The Hornets seem to have an answer to all of the Spurs’ surefire options. Paul has outdone Tony Parker almost without even trying. The Spurs are focusing on Paul and leaving Peja Stojakovic open to destroy them from 3-point range. Tyson Chandler has used his length to frustrate the great Tim Duncan down low while outrebounding him 13.0 to 5.5 so far. And he has taken away those easy drives to the basket by Parker and Manu Ginobili.

And when the Spurs appear to wear down late in games, the Hornets seem to get only stronger.

Young and inexperienced, yes. But New Orleans seems a thousand times hungrier.

Now the series shifts to San Antonio tonight.

Spurs coach Gregg Popovich said before the series started he would be worried even if his team was heading back to San Antonio with a 2-0 lead. Now that they’re down 0-2 what does that make him?

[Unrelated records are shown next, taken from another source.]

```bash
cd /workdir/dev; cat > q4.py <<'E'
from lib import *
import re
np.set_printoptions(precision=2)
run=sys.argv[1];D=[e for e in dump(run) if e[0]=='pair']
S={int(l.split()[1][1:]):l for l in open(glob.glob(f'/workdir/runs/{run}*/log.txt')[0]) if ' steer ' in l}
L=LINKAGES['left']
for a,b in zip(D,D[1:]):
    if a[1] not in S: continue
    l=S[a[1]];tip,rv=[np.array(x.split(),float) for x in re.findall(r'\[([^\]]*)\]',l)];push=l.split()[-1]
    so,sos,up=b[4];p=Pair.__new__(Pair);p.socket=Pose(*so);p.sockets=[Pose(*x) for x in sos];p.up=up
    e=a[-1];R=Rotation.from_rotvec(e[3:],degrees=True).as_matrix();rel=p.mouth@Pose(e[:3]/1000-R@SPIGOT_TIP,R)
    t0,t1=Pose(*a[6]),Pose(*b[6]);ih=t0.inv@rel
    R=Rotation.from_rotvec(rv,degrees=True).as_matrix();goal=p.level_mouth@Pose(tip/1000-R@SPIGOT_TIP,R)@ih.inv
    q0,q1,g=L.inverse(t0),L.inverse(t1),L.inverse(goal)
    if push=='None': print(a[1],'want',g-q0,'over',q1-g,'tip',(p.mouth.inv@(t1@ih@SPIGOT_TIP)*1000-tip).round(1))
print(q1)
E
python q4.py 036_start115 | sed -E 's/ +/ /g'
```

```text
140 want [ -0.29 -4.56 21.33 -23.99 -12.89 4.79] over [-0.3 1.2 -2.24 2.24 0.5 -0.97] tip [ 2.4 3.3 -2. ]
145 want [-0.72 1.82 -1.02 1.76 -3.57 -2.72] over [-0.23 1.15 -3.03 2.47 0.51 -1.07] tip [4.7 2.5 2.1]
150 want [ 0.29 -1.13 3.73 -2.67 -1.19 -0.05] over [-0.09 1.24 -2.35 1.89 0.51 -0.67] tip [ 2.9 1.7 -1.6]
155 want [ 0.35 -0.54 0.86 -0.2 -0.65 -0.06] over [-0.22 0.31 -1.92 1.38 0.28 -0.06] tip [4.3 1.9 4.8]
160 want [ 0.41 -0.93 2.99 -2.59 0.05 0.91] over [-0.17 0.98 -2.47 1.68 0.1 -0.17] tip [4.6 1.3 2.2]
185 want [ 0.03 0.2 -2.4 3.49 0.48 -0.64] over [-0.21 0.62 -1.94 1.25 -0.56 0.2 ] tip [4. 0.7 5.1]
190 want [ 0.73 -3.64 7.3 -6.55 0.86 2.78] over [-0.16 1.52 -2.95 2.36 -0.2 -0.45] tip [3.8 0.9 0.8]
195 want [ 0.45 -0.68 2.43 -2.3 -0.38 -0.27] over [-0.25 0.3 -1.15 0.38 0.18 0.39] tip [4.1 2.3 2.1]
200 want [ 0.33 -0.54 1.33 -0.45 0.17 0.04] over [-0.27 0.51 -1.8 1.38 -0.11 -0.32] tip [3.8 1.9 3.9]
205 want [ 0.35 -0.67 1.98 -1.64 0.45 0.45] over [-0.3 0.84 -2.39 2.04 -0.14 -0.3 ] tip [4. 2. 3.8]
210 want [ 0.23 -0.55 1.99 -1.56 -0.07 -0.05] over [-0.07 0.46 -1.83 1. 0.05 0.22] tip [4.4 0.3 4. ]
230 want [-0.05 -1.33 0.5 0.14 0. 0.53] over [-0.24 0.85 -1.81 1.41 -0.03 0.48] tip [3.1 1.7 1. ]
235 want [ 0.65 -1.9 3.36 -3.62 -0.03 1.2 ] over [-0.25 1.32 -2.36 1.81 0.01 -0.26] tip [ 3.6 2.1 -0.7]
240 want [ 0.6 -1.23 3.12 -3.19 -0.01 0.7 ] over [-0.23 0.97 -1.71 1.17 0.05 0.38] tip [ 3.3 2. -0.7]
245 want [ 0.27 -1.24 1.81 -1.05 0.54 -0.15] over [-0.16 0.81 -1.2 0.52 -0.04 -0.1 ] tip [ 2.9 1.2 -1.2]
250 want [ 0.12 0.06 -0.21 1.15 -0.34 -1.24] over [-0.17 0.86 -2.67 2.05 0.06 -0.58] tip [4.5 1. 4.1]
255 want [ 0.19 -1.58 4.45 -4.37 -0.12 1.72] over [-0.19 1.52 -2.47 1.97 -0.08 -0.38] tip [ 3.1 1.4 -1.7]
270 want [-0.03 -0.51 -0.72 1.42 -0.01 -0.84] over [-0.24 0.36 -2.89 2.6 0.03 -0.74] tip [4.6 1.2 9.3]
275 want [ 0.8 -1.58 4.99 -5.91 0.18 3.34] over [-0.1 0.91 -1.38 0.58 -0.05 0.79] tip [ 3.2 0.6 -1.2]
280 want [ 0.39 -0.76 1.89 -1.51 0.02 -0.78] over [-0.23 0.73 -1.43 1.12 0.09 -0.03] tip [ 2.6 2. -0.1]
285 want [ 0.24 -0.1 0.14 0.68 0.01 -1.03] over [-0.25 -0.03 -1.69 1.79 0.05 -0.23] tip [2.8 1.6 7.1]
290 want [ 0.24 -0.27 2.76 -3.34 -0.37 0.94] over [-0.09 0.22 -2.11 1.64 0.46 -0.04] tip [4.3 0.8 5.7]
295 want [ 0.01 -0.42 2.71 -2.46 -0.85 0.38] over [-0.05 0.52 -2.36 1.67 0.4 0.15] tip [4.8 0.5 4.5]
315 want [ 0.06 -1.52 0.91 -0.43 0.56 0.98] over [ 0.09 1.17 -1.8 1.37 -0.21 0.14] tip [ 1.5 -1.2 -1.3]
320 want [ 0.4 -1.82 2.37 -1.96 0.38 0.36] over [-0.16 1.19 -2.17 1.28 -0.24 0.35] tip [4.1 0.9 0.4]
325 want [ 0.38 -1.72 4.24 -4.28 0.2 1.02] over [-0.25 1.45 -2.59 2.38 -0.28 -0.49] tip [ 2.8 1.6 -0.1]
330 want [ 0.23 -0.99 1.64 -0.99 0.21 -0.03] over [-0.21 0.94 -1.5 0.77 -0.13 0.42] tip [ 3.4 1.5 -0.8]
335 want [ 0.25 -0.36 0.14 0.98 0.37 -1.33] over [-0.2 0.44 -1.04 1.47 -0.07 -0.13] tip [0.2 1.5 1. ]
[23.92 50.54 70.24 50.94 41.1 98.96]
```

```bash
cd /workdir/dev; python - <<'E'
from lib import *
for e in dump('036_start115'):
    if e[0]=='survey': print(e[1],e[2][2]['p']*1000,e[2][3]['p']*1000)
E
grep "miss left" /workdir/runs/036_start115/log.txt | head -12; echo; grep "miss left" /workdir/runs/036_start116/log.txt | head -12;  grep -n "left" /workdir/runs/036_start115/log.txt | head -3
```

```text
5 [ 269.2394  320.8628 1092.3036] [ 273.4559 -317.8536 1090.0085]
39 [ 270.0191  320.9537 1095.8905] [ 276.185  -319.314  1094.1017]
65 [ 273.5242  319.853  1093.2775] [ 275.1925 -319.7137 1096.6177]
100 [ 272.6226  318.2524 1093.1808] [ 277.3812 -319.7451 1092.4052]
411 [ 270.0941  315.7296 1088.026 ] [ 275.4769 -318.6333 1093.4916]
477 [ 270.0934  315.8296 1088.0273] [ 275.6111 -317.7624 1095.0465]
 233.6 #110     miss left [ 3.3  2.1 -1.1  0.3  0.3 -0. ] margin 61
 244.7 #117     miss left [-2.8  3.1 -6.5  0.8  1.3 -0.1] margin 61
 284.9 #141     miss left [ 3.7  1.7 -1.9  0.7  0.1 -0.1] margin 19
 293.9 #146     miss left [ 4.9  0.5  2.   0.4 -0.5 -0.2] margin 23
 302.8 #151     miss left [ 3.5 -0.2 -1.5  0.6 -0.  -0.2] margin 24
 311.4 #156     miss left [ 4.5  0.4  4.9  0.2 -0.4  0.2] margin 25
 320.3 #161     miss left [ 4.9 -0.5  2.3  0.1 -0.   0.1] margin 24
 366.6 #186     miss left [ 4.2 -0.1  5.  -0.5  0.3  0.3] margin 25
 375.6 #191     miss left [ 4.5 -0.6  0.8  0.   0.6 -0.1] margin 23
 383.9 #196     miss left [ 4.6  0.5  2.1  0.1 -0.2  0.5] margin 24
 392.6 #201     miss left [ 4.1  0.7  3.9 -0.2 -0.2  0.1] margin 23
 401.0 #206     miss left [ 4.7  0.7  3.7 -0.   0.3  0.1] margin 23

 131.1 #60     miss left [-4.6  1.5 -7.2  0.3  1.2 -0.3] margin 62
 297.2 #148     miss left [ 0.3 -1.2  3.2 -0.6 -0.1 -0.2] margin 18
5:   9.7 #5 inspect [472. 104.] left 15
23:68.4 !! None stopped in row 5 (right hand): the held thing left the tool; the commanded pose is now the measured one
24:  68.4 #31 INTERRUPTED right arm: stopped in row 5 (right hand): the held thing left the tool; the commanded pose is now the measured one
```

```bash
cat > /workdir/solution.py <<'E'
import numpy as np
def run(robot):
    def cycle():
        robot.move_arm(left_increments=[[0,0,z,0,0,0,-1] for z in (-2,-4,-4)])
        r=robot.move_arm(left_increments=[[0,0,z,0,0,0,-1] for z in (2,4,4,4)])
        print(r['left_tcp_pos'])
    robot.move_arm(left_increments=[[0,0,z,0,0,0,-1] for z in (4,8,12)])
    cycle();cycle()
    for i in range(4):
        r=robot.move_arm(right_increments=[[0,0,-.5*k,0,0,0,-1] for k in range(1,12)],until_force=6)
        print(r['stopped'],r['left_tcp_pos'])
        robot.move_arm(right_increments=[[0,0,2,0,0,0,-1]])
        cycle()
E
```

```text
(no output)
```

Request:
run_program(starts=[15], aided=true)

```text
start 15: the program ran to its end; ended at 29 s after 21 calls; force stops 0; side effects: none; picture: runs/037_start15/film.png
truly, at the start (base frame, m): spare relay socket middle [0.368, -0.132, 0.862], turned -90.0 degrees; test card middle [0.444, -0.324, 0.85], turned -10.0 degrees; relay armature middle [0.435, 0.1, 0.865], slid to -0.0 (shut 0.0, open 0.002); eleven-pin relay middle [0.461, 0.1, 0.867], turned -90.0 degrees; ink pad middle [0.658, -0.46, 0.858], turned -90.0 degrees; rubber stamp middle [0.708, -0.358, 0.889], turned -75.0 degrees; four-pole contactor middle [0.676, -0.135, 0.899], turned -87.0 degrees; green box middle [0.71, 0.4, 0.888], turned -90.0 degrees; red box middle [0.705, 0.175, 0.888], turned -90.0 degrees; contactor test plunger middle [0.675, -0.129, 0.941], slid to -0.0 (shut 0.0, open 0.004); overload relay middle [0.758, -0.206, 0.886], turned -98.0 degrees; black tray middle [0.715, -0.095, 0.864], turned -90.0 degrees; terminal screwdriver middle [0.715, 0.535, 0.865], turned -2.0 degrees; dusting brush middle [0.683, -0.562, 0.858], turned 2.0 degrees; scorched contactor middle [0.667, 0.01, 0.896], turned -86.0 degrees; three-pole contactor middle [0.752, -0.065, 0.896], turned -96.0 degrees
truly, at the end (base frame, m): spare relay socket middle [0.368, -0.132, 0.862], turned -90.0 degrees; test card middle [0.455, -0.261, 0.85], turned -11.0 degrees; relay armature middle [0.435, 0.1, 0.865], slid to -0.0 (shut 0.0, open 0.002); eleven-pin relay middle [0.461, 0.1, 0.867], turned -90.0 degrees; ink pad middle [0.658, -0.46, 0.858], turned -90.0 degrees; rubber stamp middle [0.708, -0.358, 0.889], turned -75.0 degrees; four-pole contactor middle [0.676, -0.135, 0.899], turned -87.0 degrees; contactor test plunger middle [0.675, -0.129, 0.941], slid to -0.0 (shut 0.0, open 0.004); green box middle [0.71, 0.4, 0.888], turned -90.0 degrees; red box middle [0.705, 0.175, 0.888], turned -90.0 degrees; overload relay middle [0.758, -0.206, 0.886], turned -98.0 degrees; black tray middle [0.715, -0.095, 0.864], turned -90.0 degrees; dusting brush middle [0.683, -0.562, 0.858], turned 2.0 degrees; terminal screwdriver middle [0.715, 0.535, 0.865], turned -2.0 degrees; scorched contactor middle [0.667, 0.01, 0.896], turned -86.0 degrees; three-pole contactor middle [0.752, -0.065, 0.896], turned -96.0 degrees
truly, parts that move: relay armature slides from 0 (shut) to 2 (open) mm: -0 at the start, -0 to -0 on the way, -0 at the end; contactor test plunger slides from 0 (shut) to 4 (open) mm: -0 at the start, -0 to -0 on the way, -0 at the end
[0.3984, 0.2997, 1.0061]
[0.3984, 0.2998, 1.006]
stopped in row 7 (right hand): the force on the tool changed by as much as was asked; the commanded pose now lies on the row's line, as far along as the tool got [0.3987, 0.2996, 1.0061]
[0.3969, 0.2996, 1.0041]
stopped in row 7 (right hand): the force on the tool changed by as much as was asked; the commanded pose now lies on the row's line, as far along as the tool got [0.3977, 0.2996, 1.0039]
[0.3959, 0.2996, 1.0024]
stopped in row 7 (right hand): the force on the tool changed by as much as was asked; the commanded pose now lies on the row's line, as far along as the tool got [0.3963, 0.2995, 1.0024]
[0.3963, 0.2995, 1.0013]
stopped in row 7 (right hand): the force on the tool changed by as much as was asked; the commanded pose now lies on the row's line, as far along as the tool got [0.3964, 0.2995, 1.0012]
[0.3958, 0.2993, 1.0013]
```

The Spurs, who were 1-1 at home against the Hornets this season, desperately need a win. They need to find a way to break down New Orleans’ defense, which has stifled them and forced them to the perimeter, where the Spurs have shot 34.2 percent.

And history isn’t on San Antonio’s side. Although it hasn’t happened often, when the Spurs fall behind 0-2 in a series, they never advance.

In 1993, the Suns took a 2-0 lead on the Spurs and won the series 4-2. Two years later, Houston did the same thing. In 1998, Utah took a 2-0 lead and went on to win the series 4-1. In 2001, the Lakers swept the Spurs in the conference finals.

All four of those teams went on to the NBA Finals.

So what does that mean for Chris Paul and the Hornets? Considering that and the way they’re playing, it might not be wise to bet against them.